7. Networks will feel the strain

Jonathan Hallatt, Region Director UKISA for NETGEAR, said "As the number of different devices connected to the network continues to rise – both company-provisioned and employee-owned – so too will the amount of voice, data and video traffic across the network."

"BYOD or CYOD (Choose your own device) in turn will cause significant performance implications, not just on the wireless infrastructure, but the entire IT network.

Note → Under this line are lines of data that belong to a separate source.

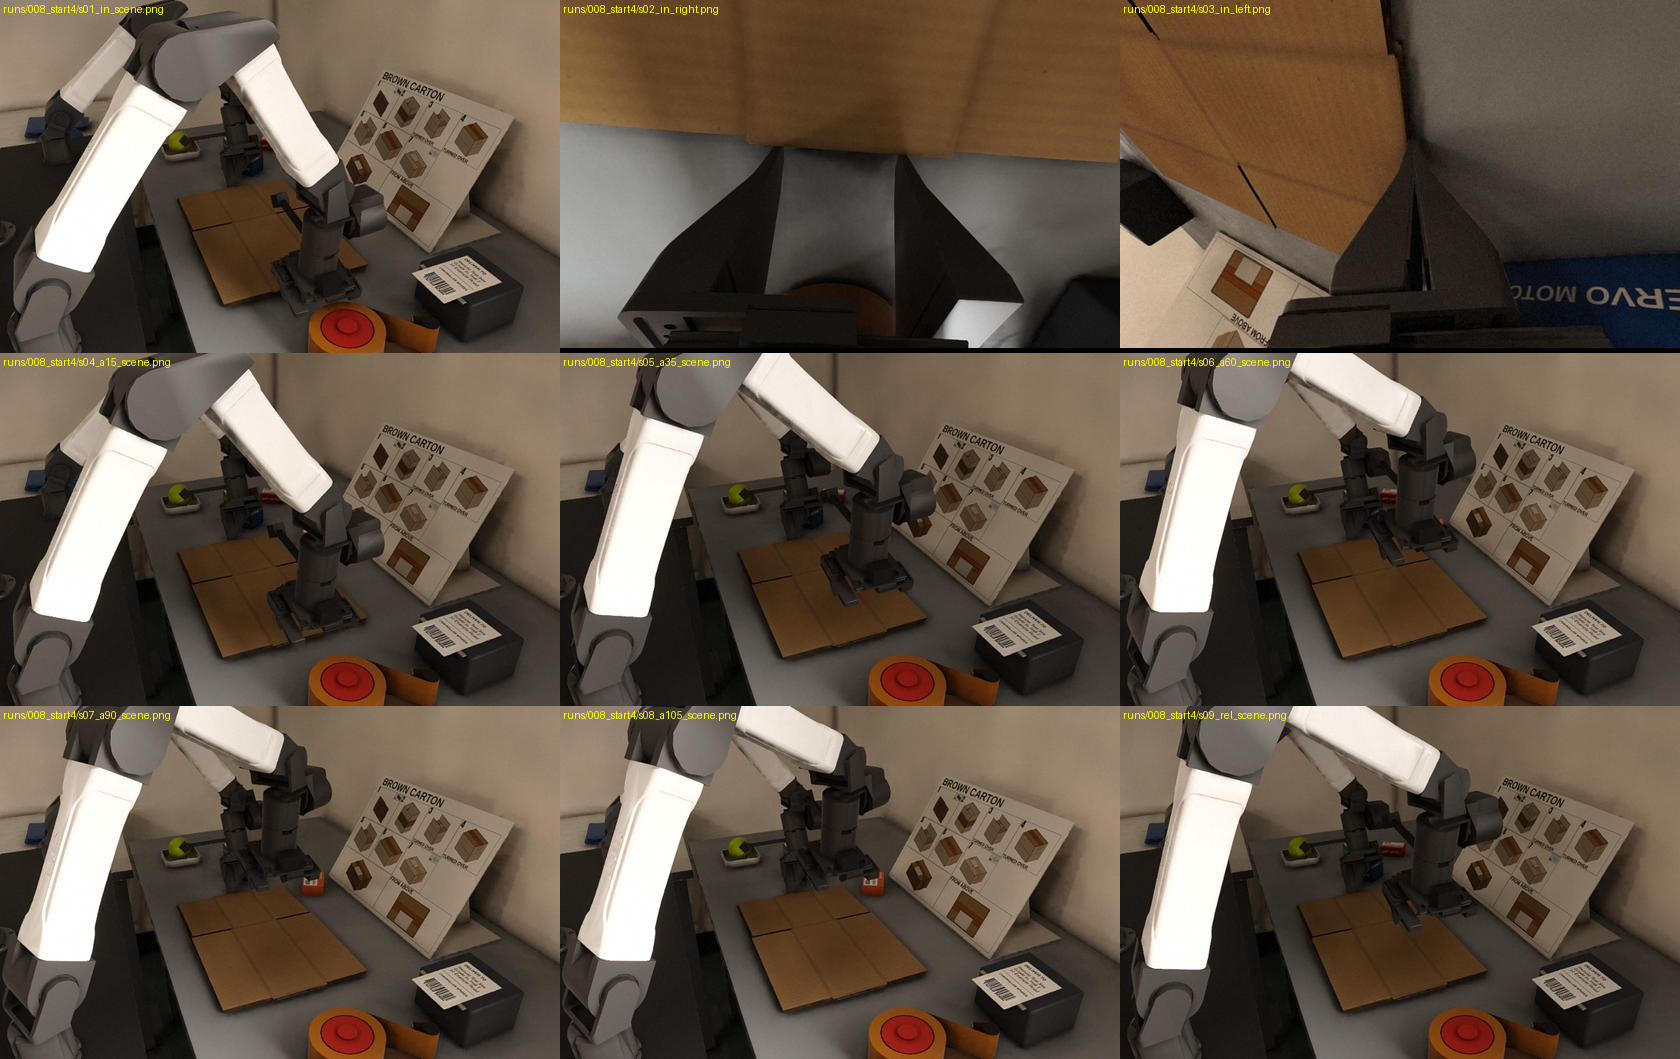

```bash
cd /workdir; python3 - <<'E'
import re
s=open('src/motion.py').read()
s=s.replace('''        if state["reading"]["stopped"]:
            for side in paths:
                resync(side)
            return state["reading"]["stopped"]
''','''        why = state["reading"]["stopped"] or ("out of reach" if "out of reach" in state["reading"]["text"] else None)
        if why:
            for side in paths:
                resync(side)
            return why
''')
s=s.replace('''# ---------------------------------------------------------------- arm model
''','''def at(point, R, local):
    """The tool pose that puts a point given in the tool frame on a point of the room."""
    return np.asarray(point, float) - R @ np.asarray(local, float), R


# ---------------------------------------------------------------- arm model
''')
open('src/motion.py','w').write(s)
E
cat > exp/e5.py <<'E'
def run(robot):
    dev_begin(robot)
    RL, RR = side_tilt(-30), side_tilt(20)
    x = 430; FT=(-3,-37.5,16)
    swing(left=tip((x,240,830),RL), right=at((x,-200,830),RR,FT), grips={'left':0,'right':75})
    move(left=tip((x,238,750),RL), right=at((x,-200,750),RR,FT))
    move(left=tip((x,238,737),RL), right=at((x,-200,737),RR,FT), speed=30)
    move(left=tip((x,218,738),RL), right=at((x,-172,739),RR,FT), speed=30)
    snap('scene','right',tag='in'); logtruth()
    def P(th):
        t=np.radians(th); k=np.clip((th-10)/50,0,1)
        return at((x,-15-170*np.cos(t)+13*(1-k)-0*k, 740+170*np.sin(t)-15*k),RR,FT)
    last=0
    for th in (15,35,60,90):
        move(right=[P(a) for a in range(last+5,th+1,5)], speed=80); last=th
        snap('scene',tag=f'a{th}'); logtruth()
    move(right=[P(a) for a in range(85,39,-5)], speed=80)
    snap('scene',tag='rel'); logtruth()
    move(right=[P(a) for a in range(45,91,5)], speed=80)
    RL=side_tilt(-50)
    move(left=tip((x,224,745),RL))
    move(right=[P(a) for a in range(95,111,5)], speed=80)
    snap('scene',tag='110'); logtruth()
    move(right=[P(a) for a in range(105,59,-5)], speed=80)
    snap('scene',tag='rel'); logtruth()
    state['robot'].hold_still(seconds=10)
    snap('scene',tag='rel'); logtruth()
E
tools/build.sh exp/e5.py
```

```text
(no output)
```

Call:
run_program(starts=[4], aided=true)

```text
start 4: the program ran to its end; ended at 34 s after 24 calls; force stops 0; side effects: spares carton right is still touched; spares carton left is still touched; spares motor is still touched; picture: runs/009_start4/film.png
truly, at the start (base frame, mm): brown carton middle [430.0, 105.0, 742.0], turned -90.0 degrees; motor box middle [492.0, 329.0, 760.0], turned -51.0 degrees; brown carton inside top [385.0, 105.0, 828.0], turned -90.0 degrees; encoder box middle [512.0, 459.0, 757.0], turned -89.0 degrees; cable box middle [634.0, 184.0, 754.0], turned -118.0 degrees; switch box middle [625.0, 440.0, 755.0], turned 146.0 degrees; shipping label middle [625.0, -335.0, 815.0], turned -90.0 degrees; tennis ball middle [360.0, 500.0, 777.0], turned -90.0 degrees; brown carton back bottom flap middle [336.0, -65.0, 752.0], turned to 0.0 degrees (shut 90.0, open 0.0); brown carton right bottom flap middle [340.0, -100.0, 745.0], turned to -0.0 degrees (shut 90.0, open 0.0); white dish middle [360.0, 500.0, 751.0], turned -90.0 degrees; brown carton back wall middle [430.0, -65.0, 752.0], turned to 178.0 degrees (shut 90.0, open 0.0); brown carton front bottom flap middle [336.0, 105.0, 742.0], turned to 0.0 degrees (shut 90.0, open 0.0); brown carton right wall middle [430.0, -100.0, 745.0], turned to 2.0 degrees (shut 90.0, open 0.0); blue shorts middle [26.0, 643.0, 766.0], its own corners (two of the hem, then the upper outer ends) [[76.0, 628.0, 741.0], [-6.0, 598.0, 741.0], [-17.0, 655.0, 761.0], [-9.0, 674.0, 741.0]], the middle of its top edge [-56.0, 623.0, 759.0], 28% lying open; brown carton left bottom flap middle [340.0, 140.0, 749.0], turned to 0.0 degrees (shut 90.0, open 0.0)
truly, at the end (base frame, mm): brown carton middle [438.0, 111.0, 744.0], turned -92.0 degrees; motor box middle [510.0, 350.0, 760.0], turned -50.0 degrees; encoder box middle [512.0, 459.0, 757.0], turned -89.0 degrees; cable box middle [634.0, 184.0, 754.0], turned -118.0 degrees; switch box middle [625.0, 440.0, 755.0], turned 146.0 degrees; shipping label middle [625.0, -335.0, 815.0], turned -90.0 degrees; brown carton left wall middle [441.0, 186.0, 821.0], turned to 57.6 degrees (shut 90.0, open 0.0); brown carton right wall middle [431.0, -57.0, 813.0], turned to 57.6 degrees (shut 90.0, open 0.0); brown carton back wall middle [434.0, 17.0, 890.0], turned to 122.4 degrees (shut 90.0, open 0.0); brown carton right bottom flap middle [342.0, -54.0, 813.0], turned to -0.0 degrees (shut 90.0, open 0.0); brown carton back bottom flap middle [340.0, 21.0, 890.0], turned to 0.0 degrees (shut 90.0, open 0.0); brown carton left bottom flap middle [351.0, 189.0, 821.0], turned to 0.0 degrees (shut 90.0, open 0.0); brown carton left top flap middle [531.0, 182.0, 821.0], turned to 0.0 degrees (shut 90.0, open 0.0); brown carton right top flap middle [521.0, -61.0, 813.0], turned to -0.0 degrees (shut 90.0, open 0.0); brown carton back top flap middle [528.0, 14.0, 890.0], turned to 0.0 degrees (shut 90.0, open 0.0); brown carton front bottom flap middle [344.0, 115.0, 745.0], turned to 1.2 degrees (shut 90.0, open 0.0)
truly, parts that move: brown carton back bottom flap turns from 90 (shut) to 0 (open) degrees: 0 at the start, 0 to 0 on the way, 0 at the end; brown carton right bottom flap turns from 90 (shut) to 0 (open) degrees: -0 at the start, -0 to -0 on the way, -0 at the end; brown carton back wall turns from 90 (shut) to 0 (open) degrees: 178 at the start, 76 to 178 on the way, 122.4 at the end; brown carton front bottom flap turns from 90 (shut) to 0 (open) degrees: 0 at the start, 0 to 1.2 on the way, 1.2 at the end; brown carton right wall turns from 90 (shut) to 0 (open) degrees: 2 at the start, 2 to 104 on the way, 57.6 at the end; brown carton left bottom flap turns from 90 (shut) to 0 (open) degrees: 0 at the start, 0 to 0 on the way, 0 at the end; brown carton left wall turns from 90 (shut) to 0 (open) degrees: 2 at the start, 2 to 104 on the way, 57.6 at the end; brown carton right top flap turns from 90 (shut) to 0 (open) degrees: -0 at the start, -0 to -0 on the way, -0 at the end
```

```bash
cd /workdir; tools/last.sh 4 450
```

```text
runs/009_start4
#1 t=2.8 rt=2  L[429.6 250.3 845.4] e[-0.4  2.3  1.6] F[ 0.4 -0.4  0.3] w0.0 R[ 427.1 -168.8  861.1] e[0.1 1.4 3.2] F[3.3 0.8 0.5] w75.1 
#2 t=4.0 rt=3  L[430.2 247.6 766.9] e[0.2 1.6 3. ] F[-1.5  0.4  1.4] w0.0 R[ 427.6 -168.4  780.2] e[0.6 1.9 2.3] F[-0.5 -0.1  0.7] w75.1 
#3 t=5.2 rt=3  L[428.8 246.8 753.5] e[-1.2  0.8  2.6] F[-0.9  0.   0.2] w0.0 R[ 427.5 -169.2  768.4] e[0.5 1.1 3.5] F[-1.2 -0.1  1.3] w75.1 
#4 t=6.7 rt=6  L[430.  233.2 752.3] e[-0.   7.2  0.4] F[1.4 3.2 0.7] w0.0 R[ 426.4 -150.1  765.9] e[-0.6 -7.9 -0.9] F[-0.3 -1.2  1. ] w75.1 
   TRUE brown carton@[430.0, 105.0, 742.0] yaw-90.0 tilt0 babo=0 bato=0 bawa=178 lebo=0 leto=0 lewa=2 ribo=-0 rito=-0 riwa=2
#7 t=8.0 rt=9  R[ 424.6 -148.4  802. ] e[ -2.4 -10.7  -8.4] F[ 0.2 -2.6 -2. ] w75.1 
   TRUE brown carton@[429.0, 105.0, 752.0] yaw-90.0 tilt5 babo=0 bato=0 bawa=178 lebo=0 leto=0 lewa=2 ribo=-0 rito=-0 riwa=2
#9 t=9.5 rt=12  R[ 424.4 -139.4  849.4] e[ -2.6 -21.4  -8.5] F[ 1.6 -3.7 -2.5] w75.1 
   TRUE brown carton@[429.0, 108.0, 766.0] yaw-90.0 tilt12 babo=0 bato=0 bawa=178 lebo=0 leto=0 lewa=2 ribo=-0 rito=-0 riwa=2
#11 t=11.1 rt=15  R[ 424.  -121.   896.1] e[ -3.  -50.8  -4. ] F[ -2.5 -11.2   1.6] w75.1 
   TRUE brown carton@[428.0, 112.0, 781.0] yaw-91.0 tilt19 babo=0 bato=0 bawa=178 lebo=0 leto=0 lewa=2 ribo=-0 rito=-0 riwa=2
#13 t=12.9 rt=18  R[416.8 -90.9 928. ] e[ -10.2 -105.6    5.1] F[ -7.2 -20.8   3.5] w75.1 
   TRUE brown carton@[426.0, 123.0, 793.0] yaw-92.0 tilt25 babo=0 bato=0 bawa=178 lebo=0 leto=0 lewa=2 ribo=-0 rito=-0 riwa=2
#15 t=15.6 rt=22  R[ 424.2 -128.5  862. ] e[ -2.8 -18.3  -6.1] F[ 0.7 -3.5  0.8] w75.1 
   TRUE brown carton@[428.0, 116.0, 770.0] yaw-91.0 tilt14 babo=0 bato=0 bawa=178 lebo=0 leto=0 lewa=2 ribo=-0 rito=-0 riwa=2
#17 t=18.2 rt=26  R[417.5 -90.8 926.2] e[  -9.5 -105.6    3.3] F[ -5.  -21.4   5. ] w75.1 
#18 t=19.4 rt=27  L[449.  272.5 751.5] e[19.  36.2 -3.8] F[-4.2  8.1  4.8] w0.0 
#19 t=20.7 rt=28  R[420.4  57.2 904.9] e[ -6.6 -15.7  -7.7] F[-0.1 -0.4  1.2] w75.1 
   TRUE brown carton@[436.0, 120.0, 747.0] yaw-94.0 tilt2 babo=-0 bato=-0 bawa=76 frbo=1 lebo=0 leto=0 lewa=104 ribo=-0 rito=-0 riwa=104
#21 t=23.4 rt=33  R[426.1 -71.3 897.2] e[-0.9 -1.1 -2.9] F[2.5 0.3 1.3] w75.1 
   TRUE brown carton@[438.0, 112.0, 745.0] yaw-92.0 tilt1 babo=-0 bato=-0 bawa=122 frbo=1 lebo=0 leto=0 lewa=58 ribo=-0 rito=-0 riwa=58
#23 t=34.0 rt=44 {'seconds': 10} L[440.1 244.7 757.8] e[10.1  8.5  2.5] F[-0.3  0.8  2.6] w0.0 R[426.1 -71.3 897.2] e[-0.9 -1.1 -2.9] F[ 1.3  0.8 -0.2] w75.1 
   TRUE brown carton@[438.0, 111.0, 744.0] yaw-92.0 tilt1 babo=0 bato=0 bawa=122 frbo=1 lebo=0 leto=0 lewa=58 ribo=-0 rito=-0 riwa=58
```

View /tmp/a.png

Firewalls and applications security will need to be re-evaluated to ensure safe and secure access to the Internet and network managers will be forced to look for more efficient networking solutions, such as 10GbE copper."

8. Or will BYOD remain a minority interest?

IN contrast to previous predictions, TotalMobile CTO Gareth Tolerton concludes by saying: "I expect BYOD to remain a minority interest in our target markets."

"The benefits of mobility are huge but device cost is a small portion of the overall investment in an enterprise mobility strategy.

"The difference in up front investment between BYOD and employer provided devices is relatively small."

"Combine this with higher levels of uncertainty and perceived risk by CIOs regarding data security and in the Information
Governance- sensitive markets in which we operate I don’t expect BYOD to see significant growth in adoption rates."